I love humanity—I’m bullish on the existence of humanity—but I abhor people in general. I feel most people aren’t worth the time. Once you develop the habit of observation and tolerance for self-truth—most importantly, if you don’t lie to yourself and can criticize yourself freely—you’re going to find most people mediocre. So, it’s from this variety of mediocre people that I find my ideas.
Of course, I have to tell my readers I’m observing anomalies in the world, but who do you think the anomalies are? It’s the mediocre ones: the average, the ones with no quality thoughts, who don’t question their dogmas, can’t even control their food habits, want the world to tolerate them without judgment, and listen to ridiculously long podcasts without fainting.

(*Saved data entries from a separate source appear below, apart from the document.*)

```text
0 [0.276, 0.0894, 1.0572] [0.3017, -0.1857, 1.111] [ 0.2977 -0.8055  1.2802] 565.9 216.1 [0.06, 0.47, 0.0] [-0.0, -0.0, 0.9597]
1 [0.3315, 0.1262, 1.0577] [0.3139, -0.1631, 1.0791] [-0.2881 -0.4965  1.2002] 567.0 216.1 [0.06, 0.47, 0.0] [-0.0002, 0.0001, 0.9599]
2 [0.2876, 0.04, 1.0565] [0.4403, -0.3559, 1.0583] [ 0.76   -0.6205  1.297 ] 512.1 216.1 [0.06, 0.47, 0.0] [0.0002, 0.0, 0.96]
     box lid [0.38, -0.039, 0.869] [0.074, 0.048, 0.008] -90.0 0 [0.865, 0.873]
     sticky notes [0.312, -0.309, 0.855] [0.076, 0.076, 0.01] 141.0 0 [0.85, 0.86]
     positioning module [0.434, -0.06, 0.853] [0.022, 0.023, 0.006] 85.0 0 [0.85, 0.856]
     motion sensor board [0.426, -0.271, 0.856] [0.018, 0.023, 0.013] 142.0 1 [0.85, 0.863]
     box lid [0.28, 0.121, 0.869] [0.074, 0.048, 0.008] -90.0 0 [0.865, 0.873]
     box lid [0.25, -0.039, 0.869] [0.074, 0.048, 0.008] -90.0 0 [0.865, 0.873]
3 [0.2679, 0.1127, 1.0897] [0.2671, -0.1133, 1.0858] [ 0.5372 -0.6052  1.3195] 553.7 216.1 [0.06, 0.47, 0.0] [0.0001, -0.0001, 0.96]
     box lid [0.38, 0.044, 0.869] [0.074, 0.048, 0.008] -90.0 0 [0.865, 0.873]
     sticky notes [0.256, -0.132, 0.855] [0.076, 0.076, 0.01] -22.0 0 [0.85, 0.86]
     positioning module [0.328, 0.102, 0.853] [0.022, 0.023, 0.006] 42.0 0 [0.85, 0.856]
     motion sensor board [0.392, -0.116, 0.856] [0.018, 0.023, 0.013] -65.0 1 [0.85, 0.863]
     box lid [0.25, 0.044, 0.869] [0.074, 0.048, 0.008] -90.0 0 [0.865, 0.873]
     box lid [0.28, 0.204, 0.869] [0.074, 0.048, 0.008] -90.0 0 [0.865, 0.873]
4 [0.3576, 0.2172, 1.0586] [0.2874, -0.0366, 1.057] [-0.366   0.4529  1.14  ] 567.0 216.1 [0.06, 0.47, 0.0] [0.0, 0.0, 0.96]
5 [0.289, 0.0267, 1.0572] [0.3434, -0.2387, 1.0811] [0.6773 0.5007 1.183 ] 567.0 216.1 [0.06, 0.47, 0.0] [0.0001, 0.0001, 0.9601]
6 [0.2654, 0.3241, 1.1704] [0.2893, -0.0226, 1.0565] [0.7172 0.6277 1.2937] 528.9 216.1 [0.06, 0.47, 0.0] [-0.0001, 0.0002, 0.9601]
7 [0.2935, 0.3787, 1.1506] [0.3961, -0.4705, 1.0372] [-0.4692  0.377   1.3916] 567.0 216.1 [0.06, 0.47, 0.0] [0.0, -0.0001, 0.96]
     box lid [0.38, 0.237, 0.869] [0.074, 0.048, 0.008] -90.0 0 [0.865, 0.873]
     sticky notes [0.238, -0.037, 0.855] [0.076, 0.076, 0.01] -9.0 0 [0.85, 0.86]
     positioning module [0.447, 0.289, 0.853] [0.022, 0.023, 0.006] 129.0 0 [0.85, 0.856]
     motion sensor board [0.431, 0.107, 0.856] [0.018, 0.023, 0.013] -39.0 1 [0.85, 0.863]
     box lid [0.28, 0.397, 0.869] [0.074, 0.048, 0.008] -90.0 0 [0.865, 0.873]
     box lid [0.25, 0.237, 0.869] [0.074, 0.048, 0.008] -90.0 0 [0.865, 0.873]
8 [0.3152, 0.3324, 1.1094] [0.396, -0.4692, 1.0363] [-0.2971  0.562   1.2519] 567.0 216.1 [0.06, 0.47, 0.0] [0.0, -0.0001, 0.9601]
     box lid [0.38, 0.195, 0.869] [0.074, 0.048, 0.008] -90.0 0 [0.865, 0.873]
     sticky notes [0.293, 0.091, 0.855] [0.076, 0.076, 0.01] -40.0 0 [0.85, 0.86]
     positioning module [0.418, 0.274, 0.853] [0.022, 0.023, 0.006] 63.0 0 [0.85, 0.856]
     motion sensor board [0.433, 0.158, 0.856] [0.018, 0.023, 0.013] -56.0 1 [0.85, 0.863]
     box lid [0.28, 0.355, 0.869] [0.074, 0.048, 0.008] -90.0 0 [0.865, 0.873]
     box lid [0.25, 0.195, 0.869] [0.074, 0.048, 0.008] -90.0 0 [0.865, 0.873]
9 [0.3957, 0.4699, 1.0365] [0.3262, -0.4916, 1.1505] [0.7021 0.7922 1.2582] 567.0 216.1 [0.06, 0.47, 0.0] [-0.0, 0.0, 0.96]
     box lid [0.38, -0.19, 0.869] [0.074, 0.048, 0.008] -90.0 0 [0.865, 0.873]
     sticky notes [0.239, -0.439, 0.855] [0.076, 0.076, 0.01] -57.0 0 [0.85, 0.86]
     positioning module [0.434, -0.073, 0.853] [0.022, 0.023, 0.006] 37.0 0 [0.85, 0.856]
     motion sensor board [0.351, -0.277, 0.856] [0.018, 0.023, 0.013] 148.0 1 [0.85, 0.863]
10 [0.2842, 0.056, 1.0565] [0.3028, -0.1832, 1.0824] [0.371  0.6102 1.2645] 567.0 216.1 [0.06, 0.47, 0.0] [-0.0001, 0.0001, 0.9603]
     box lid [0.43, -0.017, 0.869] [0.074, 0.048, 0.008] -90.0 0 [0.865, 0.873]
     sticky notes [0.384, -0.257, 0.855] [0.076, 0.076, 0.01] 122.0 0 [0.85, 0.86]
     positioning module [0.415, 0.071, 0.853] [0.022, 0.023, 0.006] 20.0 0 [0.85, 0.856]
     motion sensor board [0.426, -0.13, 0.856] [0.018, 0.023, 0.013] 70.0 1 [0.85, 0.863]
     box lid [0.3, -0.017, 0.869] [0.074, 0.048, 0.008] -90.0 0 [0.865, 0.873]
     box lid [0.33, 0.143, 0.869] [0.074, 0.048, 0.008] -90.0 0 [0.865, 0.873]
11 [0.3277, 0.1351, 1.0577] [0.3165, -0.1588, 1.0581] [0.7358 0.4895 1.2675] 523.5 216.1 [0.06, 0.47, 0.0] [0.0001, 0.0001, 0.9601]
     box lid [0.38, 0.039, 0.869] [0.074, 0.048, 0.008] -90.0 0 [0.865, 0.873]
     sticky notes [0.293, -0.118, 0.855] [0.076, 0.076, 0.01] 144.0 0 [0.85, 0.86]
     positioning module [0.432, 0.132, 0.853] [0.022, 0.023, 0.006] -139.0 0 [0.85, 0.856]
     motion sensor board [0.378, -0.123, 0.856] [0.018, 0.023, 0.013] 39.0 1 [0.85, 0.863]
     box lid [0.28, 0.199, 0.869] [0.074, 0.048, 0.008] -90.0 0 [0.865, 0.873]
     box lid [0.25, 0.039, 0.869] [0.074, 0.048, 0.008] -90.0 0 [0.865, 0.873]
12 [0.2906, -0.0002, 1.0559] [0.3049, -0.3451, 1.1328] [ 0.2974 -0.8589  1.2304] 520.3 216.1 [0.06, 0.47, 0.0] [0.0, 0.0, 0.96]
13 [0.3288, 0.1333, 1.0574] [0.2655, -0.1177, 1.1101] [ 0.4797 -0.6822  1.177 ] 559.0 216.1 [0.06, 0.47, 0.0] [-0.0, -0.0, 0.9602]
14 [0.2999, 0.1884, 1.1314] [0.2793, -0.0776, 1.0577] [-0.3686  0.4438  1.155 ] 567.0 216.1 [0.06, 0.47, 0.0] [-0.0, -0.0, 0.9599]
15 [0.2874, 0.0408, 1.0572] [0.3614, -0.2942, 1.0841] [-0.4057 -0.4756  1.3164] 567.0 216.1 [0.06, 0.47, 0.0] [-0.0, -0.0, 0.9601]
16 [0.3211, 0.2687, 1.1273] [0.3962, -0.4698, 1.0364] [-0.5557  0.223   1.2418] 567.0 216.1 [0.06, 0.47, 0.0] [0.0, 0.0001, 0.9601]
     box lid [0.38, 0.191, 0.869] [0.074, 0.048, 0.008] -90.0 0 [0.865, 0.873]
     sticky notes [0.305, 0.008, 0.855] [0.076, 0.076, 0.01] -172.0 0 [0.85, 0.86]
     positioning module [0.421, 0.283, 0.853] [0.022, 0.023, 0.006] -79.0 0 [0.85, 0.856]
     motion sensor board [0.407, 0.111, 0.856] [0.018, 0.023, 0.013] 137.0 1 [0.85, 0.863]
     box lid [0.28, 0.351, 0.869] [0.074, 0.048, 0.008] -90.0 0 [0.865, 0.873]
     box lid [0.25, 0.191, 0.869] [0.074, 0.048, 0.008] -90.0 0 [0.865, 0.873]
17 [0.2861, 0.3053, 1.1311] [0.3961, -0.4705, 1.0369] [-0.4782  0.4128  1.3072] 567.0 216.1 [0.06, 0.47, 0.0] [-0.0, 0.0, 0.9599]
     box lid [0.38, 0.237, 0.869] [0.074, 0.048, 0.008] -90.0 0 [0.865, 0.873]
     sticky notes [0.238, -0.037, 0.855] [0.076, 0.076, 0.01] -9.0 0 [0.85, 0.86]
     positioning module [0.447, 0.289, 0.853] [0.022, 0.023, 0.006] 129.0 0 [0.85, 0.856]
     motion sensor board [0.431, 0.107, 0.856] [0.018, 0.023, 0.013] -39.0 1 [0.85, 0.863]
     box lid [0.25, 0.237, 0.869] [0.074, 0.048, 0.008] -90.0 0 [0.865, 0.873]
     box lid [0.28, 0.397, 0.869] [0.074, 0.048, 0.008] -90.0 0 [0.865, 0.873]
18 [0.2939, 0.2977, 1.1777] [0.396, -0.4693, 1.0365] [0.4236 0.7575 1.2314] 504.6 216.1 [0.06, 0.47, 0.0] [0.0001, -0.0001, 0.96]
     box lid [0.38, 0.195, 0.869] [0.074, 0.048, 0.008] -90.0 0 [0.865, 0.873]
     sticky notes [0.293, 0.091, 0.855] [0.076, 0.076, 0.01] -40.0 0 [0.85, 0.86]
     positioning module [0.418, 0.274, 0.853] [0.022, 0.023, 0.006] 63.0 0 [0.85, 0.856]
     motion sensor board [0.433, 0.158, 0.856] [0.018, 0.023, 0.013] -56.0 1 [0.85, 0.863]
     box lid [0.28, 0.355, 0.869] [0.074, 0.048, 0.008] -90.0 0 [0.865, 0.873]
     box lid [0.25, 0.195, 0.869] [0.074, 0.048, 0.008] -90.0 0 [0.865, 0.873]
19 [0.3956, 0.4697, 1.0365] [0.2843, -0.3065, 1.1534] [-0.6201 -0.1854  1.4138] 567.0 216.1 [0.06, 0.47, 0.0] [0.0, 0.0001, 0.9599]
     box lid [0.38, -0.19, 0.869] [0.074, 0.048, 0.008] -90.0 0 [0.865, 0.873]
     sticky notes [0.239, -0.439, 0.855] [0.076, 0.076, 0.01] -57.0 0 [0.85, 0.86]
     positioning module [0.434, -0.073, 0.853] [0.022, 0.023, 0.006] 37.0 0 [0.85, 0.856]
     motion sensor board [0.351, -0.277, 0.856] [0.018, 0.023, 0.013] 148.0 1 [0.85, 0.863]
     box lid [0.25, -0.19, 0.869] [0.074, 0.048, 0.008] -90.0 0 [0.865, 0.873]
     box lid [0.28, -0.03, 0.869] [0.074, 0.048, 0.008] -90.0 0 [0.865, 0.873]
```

I consider myself the youngest old man because I’m 35, but in my headspace, I already think like I’ve been in this world for 135 years. I’ve consumed so much writing, had so many thoughts, and disagreed with so many people that it’s safe to call myself the youngest old man. And as a young old man, I’m judging these online writers who’ve learned writing from YouTube and silly courses—like learning to fuck from porn. How good are you going to be?
These writers want lots of templates, lots of “thinking material.” They can’t even walk without their headphones blazing with dudes yapping on podcasts. They believe if they can’t have a new thought or a new writing piece, they have no right to live. But thinking and writing can be two separate things. How can you have a thought about something and write about it on the same day? How can I think about fatsos walking all over the park and write about fitness unless I observe how they behave? I have to observe and think that these fatsos are fat because they have no discipline in their lives.
So, you need to have a lot of thoughts in your mind before you turn to that blank page, and then you need to organize those thoughts in a cohesive manner. For instance, you can think about fatsos roaming around the park, gawking at your perfect body, but you can’t write that. Aligning your thoughts means you write about the obesity epidemic, not the “fatso problem.”
That’s what I mean when I say people don’t want to think—they want outcomes. If they write a piece and it doesn’t get views in the next 48 hours, they want to slit their wrists. So they’re always in search of a piece that can grab eyeballs. They have to cater to people who are always on social media, scrolling until their testosterone dies a brutal death or kingdom come—whichever happens sooner.
They write fancy headlines intended to shock people into reading their essays, which are designed to deliver shock after shock, like a Russian doll, and people read like they’re participating in Russian roulette, waiting for the bullet with their name on it.
So, if you want to write—and if you want to write well, something your kids could read in the future without hating you for it—you need to deliver value. You need to make them laugh, think, or ponder.
For that, you need to walk among the people, observe them, learn about them, hear their stories. Let the wind touch your face, let the sweat annoy you for a while, let the breath of polluted air enter your nostrils so you know the world is more than a few dudes yapping on mics for hours.
And when you have all these things safely secured in your head, you need to dissect them, wonder a few questions, and answer them with all the observations and stories you’ve collected. Then you sit down and write until God asks you to stop.